In 1983, she was selected as president of Richard Stockton College of New Jersey, serving until 2003. According to the college, she was the first female African-American president of a New Jersey public college, and one of the first in the nation. Farris directed the college through a period of expansion and change, increasing enrollment and adding to facilities. She emphasized academic excellence and is credited with leading the college to become a "nationally ranked institution, and increasing SAT scores, minority enrollment and retention."

As a professional scientist, she supported major initiatives in sustainability, such as "one of the world’s largest geothermal heating and cooling systems." Capital construction during her term included the Sports Center, West Quad Health Sciences Building, and the Arts and Sciences Building, designed by the internationally known architect, Michael Graves.

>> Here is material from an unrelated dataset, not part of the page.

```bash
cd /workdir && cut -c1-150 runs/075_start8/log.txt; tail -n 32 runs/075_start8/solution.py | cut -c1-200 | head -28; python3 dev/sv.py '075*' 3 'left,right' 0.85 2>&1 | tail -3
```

The college also adopted practices to reduce consumption of fossil fuels. Construction of residential buildings increased the appeal of the campus for students.

Farris established "one of the nation's first Holocaust Resource Centers and the first Master's program in Holocaust and Genocide Studies." She also endowed a chair in the department in her mother's name.

==Civic life==
Farris was the first African-American woman selected for the board of directors of Flagstar Companies, owner of Denny's Restaurants. She was a member of Seaview Baptist Church in Linwood, New Jersey, for more than 25 years.

Farris retired to Galloway Township, New Jersey. Upon her retirement in 2003, the college renamed its main road "Vera King Farris Drive" in her honor. She died on November 28, 2009, in Pomona, New Jersey, at the age of 71 after a brief illness and is buried in Germania Cemetery in Galloway Township.

==Legacy and honors==
- 1992, named New Jersey Woman of the Year.
- 1994, named New Jersey Policymaker of the Year by Executive Women of New Jersey.
- Through the years, she was awarded multiple honorary doctorate degrees from other educational institutions.
- 2003, Stockton College named its main road as "Vera King Farris Drive" in her honor.
2003- Stockton college paid 75k to settle a sexual harassment lawsuit after a male vice president rejected her advances.